Pediatr Pulmonol Suppl. 1995;11:59-60.

Food allergy and asthma.

Businco L, Falconieri P, Giampietro P, Bellioni B.

Department of Pediatrics, University La Sapienza, Rome, Italy.

Abstract

Food allergy (FA) is one of the causes of atopic dermatitis (AD), of acute urticaria, of reactions of the gastrointestinal tract, and of acute systemic anaphylaxis, but its role in asthma appears to be less clear. The prevalence and incidence of subjects with food-induced wheezing have not been well studied. In addition, the number of subjects with proven food-induced wheezing by double-blind, placebo-controlled oral food challenge (DBPCOFC) has been small. At the moment wheezing is considered unusual in food-hypersensitive subjects, and wheezing as the unique symptom of FA is rare. Furthermore, most cases of food-induced asthma have been observed in children. Food allergy may trigger allergic respiratory symptoms through two main routes: ingestion or inhalation. Children with asthma, who are allergic to foods, present some particular features such as AD and a related significantly elevated total serum IgE level. Alternatively, FA may occur in patients who are “high IgE responder” and more prone to become sensitive to many allergens, including foods. Therefore, children with asthma and a history of AD and/or elevated total serum IgE level should be carefully assessed for FA. We have shown that a significant proportion of children with IgE-mediated cow’s milk allergy experienced asthma following DBPCOFC with cow’s milk.

 

Allergol Immunopathol (Madr). 1999 Nov-Dec;27(6):287-93.

Egg and milk allergy in asthmatic children: assessment by immulite allergy food panel, skin prick tests and double-blind placebo-controlled food challenges.

Yazicioğlu M, Başpinar I, Oneş U, Pala O, Kiziler U.

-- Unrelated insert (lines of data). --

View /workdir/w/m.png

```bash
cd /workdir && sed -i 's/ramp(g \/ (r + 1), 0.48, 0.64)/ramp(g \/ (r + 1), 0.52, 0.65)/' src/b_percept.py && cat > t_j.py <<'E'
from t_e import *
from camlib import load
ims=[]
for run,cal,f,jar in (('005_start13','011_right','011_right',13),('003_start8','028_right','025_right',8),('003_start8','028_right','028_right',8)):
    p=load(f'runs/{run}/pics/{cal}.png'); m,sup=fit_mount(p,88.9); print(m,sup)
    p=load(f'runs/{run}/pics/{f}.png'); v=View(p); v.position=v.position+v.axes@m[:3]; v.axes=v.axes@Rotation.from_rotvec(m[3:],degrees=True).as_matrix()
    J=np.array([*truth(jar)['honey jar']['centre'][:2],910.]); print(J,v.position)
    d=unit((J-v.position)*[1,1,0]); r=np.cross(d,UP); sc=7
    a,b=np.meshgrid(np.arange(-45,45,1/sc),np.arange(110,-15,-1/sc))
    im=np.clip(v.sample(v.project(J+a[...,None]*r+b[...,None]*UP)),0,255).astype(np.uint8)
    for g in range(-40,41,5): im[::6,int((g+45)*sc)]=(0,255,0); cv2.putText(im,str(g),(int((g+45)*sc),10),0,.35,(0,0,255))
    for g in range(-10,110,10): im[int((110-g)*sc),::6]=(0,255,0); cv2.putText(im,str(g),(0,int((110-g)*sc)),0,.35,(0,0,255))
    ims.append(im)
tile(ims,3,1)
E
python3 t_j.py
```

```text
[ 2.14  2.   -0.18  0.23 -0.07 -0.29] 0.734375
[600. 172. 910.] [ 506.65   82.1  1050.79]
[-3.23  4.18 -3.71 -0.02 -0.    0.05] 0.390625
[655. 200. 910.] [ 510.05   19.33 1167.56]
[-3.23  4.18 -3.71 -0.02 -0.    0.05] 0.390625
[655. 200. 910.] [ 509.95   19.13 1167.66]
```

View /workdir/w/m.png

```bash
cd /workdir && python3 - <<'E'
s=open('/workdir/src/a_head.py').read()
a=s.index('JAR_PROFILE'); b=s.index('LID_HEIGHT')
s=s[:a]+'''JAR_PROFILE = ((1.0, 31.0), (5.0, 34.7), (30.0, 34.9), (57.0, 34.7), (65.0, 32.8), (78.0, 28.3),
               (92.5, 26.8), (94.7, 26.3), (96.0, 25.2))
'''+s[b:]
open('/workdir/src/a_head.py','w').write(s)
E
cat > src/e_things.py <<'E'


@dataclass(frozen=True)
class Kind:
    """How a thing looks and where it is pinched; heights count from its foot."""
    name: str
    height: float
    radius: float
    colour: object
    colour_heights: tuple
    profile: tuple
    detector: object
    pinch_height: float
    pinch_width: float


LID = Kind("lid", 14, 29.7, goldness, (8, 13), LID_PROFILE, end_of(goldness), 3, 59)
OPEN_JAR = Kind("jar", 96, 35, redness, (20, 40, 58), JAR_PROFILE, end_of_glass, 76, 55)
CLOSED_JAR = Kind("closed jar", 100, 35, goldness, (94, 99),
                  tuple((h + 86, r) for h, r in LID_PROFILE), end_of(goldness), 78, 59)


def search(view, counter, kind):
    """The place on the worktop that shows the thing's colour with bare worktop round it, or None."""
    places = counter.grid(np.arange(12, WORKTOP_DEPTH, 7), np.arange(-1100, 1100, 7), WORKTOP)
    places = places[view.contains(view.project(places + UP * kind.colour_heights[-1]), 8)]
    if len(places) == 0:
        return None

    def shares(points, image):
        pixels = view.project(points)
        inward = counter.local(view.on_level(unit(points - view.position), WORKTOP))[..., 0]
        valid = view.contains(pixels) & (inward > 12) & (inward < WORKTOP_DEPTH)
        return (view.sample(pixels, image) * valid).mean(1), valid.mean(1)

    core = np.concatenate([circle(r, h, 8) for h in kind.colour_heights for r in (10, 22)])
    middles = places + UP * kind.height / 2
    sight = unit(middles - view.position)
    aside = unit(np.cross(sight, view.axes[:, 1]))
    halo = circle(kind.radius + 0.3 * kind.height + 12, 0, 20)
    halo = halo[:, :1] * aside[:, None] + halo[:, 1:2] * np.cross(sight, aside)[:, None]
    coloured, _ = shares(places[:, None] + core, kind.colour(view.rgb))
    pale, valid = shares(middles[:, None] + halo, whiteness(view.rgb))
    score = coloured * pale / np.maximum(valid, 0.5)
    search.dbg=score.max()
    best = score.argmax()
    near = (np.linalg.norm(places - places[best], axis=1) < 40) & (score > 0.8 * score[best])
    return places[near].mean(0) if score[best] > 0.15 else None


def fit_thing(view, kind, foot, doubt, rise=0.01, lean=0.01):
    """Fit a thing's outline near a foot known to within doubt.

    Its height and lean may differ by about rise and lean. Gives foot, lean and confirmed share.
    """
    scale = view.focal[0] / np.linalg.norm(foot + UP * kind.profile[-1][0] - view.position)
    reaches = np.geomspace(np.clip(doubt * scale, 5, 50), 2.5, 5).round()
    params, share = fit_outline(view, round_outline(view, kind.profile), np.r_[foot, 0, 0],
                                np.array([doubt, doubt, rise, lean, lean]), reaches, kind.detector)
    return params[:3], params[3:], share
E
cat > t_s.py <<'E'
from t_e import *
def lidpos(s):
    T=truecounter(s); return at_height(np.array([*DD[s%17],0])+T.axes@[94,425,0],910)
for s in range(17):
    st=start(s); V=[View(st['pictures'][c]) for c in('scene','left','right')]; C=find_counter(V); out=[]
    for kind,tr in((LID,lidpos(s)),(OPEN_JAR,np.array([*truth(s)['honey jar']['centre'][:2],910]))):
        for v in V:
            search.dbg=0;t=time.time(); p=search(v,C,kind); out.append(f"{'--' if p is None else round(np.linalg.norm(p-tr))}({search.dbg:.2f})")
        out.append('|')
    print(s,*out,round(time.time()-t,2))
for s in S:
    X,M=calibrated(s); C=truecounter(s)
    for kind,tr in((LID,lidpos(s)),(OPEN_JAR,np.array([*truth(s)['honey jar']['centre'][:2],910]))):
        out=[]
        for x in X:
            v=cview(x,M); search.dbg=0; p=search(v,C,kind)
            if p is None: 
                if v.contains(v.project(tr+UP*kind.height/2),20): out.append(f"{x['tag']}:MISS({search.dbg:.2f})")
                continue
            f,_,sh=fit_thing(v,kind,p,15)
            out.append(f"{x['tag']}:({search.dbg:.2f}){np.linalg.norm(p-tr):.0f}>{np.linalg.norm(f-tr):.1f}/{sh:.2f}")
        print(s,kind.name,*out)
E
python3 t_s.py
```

Department of Pediatrics, Trakya Faculty of Medicine, Edirne, Turkey. yazicioglu@superonline.com

Abstract

There is a perception that asthmatic symptoms may be worsoned by ingestion of certain foods. This study aimed to investigate whether ingestion of cow’s milk or egg might induce respiratory symptoms in asthmatic children. Fifty asthmatic children aged 1.5 to 6 years old, with positive Immulite Food Panel FP5 test results were included in the study. Fifty healthy children within the same age group were accepted as control group. Total serum IgE levels were measured and skin prick tests for food allergens including milk and egg were performed. All of the subjects underwent oral, double-blind, placebo-controlled challenge with fresh egg and cow’s milk powder. Two medical histories were confirmed by double-blind, placebo-controlled challenge in 9 patients (22.2%). Skin prick tests were positive in 9 patients (18%) with milk and 18 patients (36%) with egg antigen. Two children experienced wheezing, one after ingesting milk and the other after egg challenge (4%). In the control group no positive reactions were seen with egg or milk challenges. Our findings confirm that food allergy can elicit asthma in children, but its incidence is low, even with major allergens such as egg and milk. History, specific IgE determinations and skin prick tests are not reliable in diagnosing food reactions. Since any diet can cause rapid deficiencies in infancy, diet restrictions must not be applied, without performing double-blind, placebo-controlled challenge.